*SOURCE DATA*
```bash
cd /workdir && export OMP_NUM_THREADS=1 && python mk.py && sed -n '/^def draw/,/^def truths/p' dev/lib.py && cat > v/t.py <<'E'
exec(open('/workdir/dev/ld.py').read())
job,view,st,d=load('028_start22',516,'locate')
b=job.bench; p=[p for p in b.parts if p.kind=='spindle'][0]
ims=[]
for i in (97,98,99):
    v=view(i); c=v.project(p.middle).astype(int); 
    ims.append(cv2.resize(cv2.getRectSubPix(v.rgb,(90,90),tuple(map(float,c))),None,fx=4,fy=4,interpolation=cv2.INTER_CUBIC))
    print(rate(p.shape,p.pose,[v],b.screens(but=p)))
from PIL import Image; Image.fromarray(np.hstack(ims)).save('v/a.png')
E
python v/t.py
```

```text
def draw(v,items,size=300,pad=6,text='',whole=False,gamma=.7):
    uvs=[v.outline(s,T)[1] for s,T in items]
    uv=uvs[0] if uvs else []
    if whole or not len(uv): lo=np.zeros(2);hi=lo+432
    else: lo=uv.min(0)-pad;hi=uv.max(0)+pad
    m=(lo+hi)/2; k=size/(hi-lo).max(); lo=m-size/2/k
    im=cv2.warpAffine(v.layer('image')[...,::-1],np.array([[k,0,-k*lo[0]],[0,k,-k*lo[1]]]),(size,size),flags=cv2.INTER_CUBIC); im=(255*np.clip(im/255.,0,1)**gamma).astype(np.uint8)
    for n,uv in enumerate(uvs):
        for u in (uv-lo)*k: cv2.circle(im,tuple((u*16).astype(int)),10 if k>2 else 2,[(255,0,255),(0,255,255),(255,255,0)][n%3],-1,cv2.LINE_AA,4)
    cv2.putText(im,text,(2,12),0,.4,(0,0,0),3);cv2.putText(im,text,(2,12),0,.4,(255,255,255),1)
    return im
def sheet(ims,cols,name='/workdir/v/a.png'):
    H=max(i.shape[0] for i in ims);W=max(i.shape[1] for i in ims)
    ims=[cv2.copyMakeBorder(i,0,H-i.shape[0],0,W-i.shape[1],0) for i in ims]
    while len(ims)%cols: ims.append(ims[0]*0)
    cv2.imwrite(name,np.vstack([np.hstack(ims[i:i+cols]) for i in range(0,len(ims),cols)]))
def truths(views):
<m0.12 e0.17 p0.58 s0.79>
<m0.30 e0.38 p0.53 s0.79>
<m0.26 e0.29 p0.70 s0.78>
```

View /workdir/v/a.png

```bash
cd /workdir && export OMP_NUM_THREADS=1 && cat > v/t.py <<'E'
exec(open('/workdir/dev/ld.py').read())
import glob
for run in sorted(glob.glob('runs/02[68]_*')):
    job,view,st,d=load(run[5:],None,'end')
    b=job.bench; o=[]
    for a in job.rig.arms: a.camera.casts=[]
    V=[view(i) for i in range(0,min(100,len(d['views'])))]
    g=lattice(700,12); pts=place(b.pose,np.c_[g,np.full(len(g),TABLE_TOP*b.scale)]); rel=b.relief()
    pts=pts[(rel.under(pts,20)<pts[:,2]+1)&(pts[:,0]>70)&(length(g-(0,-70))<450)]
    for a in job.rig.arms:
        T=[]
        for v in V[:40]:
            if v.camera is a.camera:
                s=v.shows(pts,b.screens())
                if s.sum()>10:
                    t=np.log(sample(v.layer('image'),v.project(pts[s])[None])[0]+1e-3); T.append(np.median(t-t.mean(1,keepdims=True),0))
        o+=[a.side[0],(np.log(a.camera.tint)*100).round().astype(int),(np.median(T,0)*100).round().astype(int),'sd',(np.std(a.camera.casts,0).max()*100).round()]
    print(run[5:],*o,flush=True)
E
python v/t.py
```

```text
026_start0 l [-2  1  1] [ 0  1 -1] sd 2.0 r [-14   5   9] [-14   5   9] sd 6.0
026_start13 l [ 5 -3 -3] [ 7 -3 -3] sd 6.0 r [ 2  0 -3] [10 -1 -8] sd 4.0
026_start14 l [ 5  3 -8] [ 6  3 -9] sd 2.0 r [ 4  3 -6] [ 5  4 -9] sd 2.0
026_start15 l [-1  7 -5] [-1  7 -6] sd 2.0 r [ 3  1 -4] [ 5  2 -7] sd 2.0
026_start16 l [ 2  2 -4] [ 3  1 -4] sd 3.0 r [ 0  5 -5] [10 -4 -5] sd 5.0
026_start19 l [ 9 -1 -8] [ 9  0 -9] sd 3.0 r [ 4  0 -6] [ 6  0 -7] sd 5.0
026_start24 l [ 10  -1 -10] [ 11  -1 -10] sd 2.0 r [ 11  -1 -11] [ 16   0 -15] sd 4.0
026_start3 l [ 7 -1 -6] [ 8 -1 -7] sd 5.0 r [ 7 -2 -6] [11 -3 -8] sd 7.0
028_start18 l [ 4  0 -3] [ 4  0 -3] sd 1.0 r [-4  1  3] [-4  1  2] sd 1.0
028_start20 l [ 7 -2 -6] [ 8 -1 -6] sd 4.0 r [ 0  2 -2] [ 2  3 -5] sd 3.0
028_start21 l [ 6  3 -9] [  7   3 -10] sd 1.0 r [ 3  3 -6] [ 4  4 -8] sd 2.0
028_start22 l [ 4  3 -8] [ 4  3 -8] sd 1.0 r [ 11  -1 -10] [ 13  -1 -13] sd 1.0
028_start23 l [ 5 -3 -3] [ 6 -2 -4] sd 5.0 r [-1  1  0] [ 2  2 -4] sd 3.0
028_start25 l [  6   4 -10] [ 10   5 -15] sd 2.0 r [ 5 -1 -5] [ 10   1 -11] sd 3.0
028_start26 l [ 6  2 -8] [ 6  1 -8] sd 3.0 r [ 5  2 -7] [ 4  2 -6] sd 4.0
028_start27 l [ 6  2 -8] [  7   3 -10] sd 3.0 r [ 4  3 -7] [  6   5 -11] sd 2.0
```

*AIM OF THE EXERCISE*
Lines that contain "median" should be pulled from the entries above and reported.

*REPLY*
                    t=np.log(sample(v.layer('image'),v.project(pts[s])[None])[0]+1e-3); T.append(np.median(t-t.mean(1,keepdims=True),0))
        o+=[a.side[0],(np.log(a.camera.tint)*100).round().astype(int),(np.median(T,0)*100).round().astype(int),'sd',(np.std(a.camera.casts,0).max()*100).round()]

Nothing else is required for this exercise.